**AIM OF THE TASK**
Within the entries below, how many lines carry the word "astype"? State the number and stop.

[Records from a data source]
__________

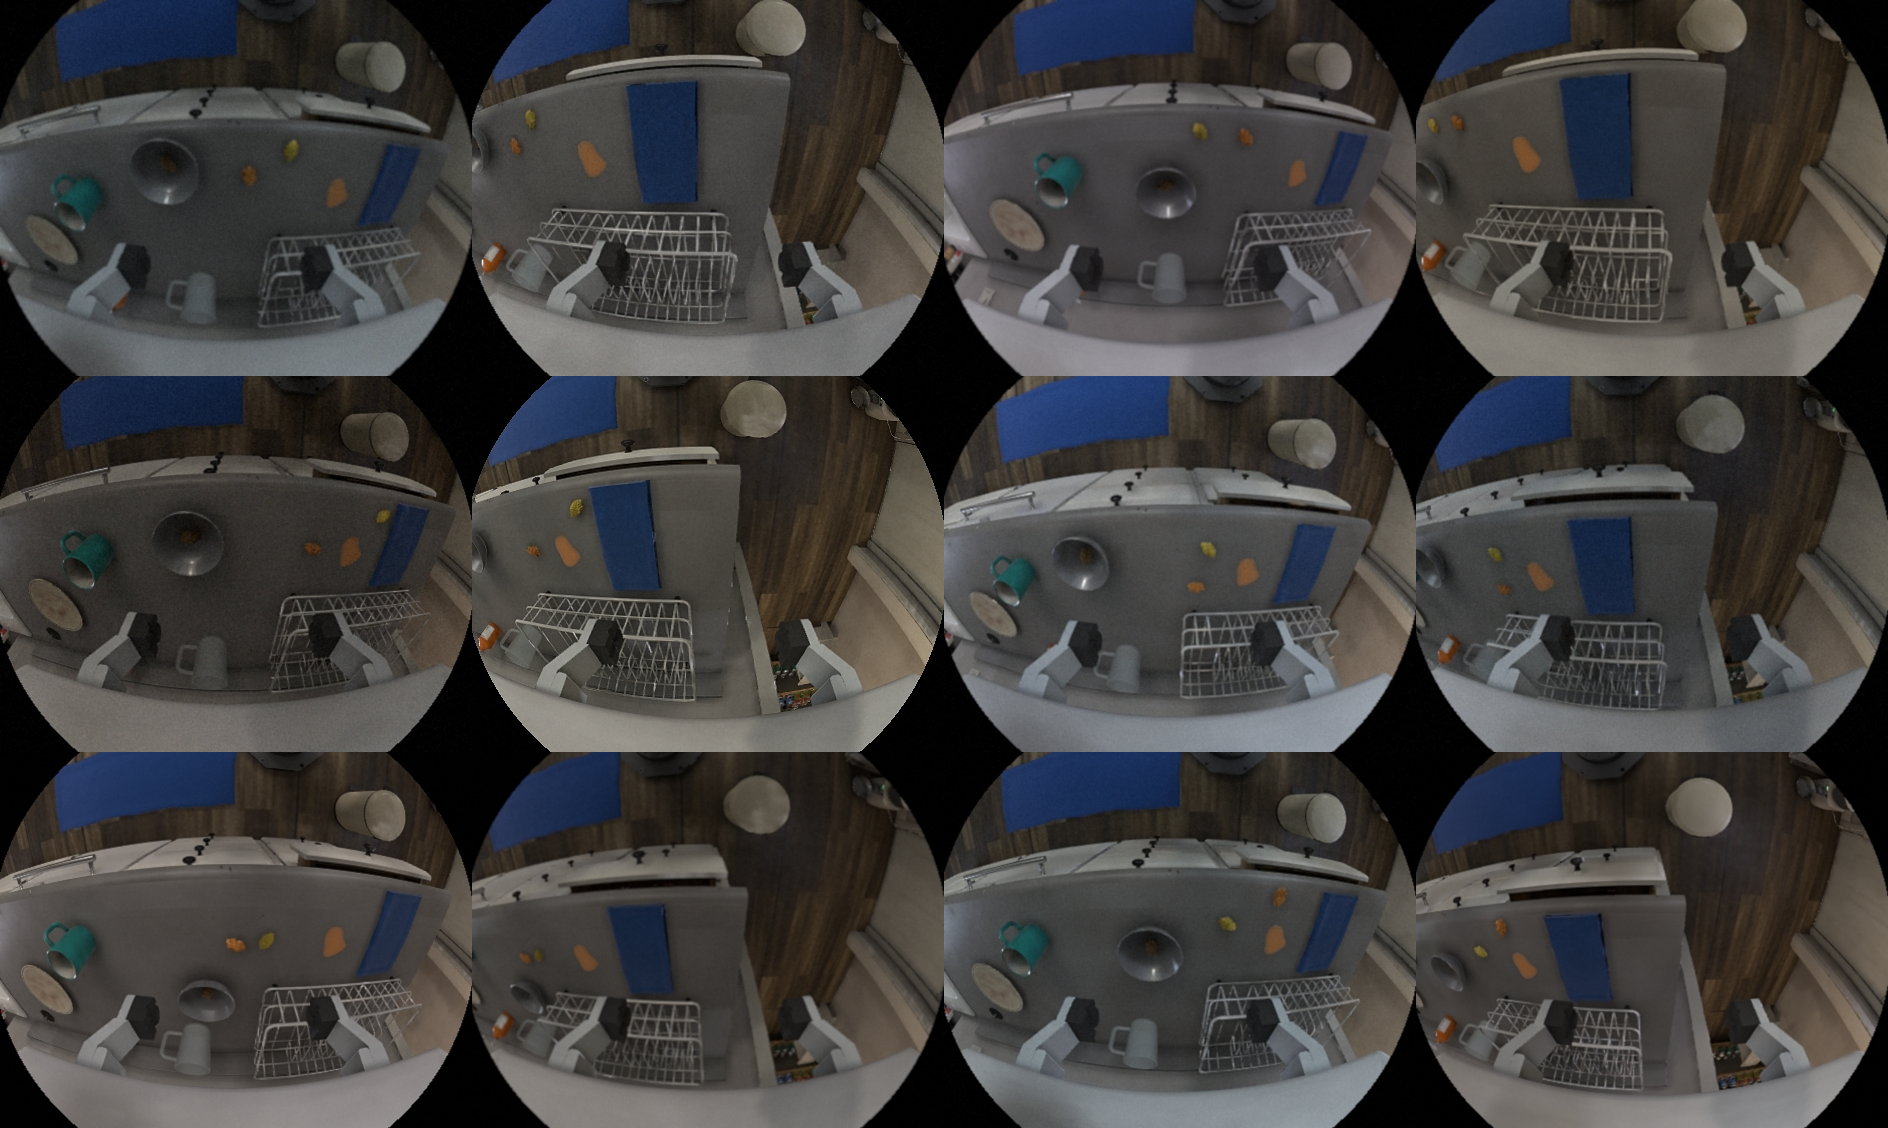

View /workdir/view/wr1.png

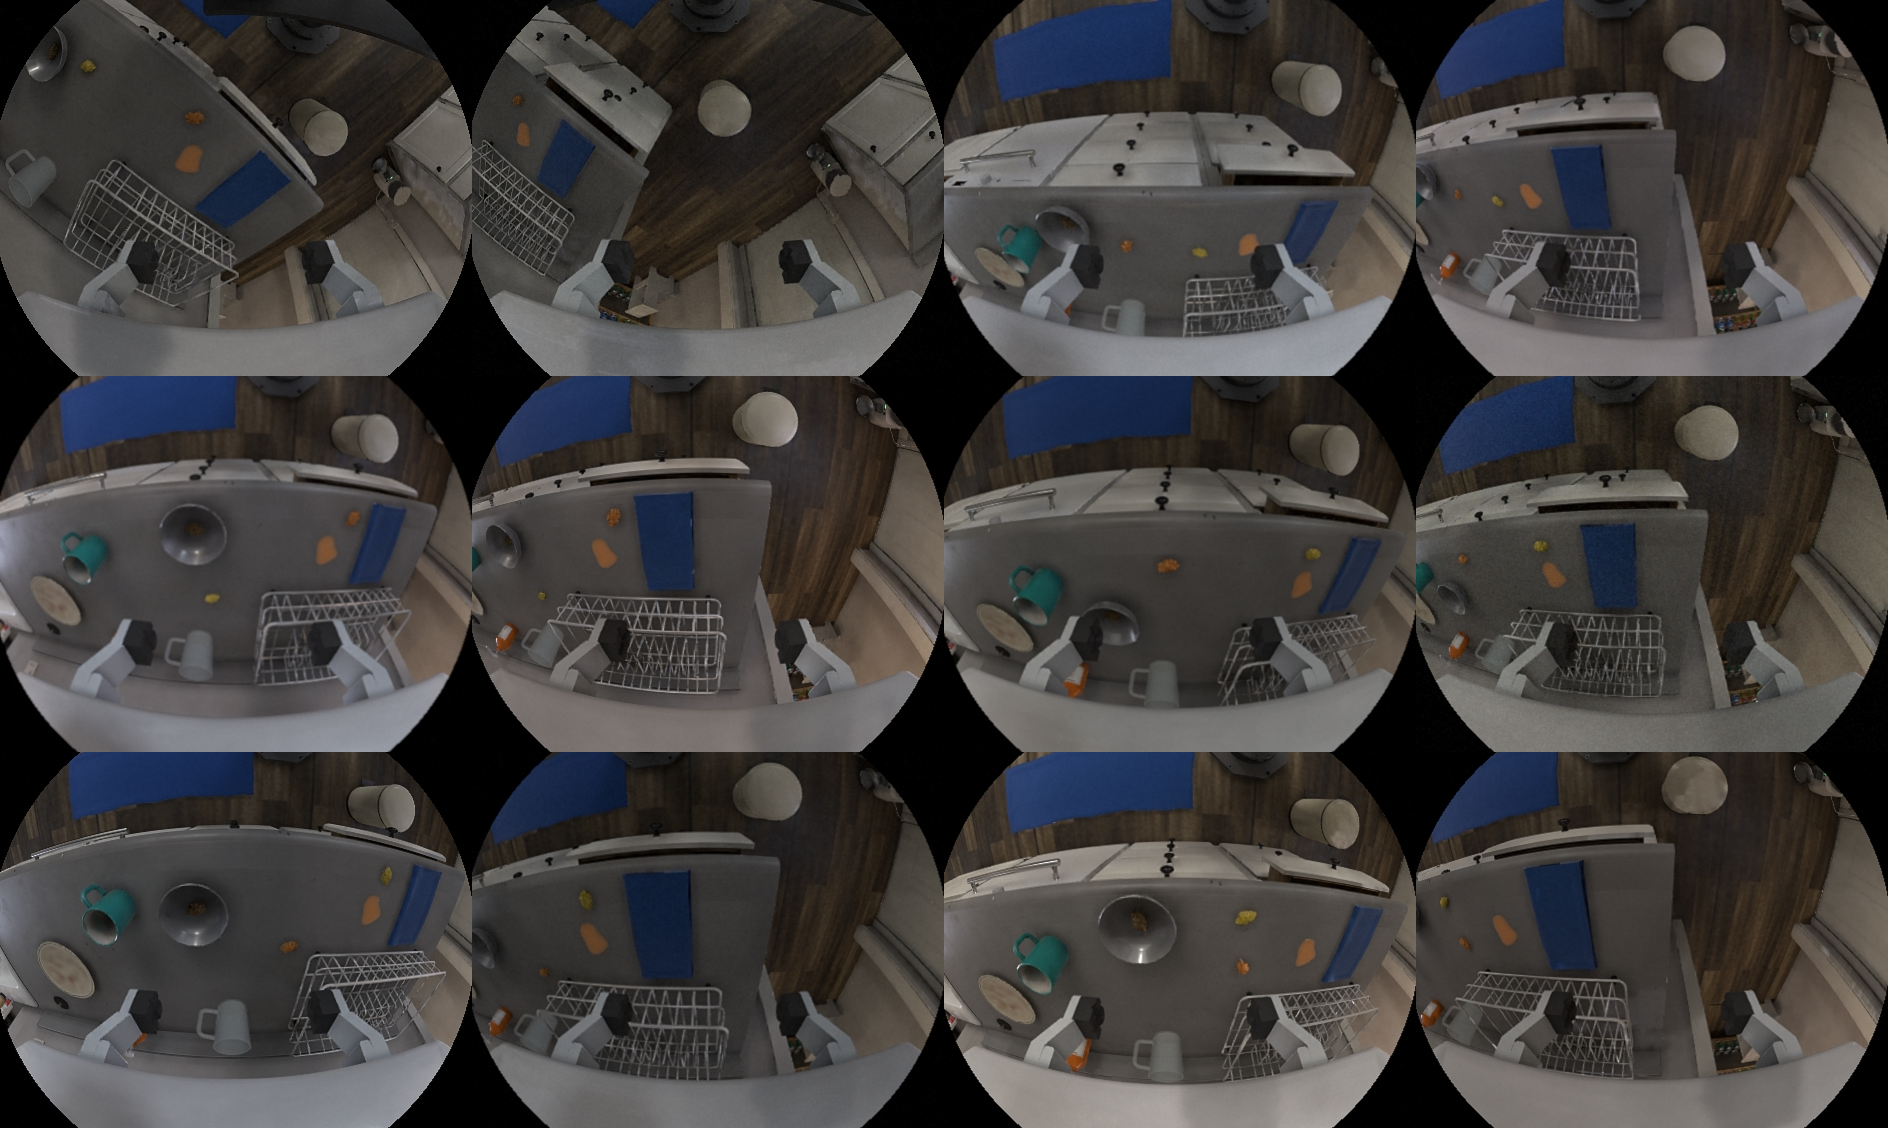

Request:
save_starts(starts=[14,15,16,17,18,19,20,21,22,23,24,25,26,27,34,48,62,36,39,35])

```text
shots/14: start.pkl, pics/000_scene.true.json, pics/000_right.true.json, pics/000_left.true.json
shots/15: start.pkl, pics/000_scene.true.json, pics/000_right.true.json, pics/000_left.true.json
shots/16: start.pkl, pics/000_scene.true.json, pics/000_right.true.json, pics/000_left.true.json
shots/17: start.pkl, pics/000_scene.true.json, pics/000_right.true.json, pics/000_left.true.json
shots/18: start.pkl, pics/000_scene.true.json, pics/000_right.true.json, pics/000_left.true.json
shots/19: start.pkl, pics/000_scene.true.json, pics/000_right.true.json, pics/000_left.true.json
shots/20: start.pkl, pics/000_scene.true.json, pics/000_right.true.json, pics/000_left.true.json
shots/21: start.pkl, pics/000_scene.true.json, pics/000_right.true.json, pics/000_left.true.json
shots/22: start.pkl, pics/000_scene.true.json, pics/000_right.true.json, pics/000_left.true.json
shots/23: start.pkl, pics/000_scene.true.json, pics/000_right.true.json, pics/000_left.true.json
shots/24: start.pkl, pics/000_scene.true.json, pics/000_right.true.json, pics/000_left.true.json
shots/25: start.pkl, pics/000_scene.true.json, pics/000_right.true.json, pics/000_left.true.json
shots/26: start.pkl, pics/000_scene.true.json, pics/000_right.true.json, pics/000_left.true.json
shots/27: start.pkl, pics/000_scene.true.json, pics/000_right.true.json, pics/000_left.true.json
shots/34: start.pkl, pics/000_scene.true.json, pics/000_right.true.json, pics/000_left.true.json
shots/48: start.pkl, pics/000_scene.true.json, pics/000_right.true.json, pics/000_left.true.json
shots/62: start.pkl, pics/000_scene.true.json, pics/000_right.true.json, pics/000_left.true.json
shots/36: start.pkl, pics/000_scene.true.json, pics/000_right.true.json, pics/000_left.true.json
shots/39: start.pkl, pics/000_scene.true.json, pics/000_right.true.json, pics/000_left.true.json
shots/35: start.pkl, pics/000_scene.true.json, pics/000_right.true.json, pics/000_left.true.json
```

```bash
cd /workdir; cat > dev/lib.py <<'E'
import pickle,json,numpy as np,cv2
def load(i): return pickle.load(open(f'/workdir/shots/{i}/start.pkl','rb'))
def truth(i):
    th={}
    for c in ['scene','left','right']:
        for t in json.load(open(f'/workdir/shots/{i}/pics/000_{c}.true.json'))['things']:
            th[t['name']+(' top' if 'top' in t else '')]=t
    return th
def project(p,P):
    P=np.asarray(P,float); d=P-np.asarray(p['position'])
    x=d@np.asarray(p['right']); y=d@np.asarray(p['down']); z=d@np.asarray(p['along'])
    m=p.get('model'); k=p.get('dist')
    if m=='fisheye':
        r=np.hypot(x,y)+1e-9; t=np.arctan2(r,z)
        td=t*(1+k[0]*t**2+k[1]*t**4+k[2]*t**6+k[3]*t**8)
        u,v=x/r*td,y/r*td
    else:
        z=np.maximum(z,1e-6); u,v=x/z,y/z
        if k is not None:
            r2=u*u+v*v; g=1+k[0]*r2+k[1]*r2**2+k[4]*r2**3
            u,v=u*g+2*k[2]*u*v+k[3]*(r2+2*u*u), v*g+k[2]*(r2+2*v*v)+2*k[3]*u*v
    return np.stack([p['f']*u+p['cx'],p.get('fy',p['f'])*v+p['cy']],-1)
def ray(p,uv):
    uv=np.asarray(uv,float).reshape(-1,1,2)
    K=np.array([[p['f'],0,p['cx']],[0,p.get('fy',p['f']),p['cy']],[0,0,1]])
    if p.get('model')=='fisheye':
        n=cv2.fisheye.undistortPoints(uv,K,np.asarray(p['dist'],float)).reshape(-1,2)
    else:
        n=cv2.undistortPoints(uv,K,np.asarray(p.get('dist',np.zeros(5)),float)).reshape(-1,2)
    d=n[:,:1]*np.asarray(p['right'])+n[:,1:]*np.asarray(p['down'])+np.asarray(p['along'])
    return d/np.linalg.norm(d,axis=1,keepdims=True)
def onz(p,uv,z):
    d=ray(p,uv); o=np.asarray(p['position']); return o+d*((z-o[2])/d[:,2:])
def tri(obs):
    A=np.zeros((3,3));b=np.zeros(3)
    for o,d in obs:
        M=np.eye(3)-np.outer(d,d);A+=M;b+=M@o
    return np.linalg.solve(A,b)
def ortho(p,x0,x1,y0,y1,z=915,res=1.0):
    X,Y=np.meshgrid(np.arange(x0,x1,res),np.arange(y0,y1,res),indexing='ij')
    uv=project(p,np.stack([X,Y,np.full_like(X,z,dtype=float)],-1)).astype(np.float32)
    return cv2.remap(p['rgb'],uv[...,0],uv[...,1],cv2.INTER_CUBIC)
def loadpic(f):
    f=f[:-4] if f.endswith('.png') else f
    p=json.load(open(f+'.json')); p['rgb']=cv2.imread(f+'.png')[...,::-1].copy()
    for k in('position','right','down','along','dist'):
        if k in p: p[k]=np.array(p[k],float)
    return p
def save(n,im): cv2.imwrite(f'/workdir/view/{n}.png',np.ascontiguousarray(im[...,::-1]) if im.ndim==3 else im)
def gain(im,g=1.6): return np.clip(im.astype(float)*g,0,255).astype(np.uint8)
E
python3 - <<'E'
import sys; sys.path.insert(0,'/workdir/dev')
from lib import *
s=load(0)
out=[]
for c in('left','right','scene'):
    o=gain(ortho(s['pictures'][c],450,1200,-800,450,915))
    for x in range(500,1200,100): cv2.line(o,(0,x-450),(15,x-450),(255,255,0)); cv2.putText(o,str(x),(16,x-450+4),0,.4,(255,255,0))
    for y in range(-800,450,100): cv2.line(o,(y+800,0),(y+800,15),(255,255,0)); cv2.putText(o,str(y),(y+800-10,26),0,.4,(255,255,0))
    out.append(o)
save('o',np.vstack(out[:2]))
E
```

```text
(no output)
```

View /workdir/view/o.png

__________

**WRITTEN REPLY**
2